The observed decrease over time in use of curative surgery is consistent with similar trends reported in two recent national studies (which however also included OSCC in analysis)[2, 32]. More specifically, an England and Wales audit including information about over 105,000 patients indicated that 'cancer surgery' use in oesophagogastric cancer decreased by nearly a third (from 28% to 20%) between 1998 and 2005,[2] similar to our own findings. Comparing our findings with this study, although we defined tumour categories differently, we also found curative surgery rates being highest for patients with junctional and stomach adenocarcinomas, and relatively lower for OAC patients. Similarly, in Ireland, there was a nearly two-fold reduction in curative surgery use between patients diagnosed in 2000-1 compared with 1994-6[29]. These findings may reflect improved patient selection because of better staging, either by endoscopic ultrasound, and/or CT and PET scanning[2, 29].

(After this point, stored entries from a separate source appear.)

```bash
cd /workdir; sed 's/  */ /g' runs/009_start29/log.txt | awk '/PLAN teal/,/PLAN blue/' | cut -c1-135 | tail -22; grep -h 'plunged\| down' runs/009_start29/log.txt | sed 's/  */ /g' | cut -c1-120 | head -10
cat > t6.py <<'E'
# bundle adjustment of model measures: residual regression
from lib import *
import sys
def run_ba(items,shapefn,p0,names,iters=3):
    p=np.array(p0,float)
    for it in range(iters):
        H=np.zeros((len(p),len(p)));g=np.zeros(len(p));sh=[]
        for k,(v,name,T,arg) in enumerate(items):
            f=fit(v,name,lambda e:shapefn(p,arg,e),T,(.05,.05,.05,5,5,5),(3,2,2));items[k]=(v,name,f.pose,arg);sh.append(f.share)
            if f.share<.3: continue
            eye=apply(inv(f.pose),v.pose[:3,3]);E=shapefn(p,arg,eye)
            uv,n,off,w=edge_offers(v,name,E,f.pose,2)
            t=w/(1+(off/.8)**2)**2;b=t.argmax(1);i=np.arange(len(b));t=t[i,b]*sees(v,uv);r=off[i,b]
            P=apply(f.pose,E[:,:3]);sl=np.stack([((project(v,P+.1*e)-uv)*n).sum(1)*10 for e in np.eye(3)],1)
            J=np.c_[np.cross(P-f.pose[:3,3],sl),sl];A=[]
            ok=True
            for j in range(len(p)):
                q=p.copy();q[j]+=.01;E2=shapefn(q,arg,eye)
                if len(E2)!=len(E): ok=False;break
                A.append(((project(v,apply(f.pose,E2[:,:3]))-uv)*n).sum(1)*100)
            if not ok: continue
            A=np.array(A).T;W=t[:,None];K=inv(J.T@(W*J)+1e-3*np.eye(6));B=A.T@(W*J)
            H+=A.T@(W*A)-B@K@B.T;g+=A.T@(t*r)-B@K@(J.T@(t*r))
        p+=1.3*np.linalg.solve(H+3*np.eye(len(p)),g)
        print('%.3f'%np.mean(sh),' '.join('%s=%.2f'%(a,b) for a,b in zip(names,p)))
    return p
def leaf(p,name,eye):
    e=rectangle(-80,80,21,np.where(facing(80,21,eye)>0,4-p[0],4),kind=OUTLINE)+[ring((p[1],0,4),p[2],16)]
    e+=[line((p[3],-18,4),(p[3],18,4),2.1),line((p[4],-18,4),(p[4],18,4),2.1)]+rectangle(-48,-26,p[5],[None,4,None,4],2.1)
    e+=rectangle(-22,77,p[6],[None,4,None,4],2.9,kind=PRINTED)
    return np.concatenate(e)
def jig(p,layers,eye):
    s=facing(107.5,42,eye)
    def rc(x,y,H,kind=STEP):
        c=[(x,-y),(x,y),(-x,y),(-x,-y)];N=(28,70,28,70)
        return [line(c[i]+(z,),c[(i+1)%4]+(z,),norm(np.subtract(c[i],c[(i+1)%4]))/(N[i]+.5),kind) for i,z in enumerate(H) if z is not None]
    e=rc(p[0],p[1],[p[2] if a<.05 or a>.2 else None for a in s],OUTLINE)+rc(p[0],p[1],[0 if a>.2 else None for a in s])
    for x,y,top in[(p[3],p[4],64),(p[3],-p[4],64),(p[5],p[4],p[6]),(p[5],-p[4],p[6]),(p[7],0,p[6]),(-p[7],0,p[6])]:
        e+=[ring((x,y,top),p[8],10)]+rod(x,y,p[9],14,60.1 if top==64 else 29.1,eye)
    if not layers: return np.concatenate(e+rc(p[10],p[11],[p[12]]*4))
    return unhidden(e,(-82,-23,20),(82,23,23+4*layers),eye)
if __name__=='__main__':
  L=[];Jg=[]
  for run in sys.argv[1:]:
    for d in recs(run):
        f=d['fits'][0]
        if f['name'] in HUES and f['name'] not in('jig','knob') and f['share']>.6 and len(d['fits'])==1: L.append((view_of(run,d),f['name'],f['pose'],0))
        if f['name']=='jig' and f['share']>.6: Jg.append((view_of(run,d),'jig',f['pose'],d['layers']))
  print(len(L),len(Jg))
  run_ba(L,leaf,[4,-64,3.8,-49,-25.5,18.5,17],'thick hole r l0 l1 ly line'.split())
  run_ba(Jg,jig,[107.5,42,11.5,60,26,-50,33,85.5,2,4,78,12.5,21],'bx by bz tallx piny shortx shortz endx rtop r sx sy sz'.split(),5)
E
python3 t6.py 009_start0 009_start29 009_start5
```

Previous reports indicate a near doubling in use of 'either chemotherapy or radiotherapy' between 1998 and 2005, from 18% to 34%, without further dis-aggregation of this figure into chemotherapy and radiotherapy[2]. Our findings strongly indicate that the greatest rise in use of non-surgical treatments for (non-OSCC) gastro-oesophageal tumours relates to chemotherapy, probably reflecting increasing peri-operative use in patients judged suitable for curative surgery,[3, 4] as also directly observed in our study, with increasing trends in the combined use of chemotherapy and curative surgery.
The findings would support the hypothesis that socioeconomic differences in treatment use may be at least partly responsible for survival inequalities among men with oesophageal and stomach cancer, and, in relation to curative surgery, they are consistent with those from a population-based study in The Netherlands[33].
Deprivation differences in curative surgery and in chemotherapy use were present in both men and women. This provides no insights into reasons for the previously reported better survival in most deprived women with gastric cancer,[7] although potential differences in stage at presentation between the two genders may be responsible. Most of the observed gender differences in treatment use did not persist once the effect of other variables was adjusted for in multivariable analysis, most likely reflecting the fact that women patients were on average older than men. Nevertheless, the observed lower chemotherapy use in women, which persisted even in multivariable analysis adjusting, among other variables, for age, is surprising. As there were no significant gender differences in use of both chemotherapy and curative surgery, the observed differences might principally relate to use of chemotherapy with a palliative intent, however, this hypothesis would require further research.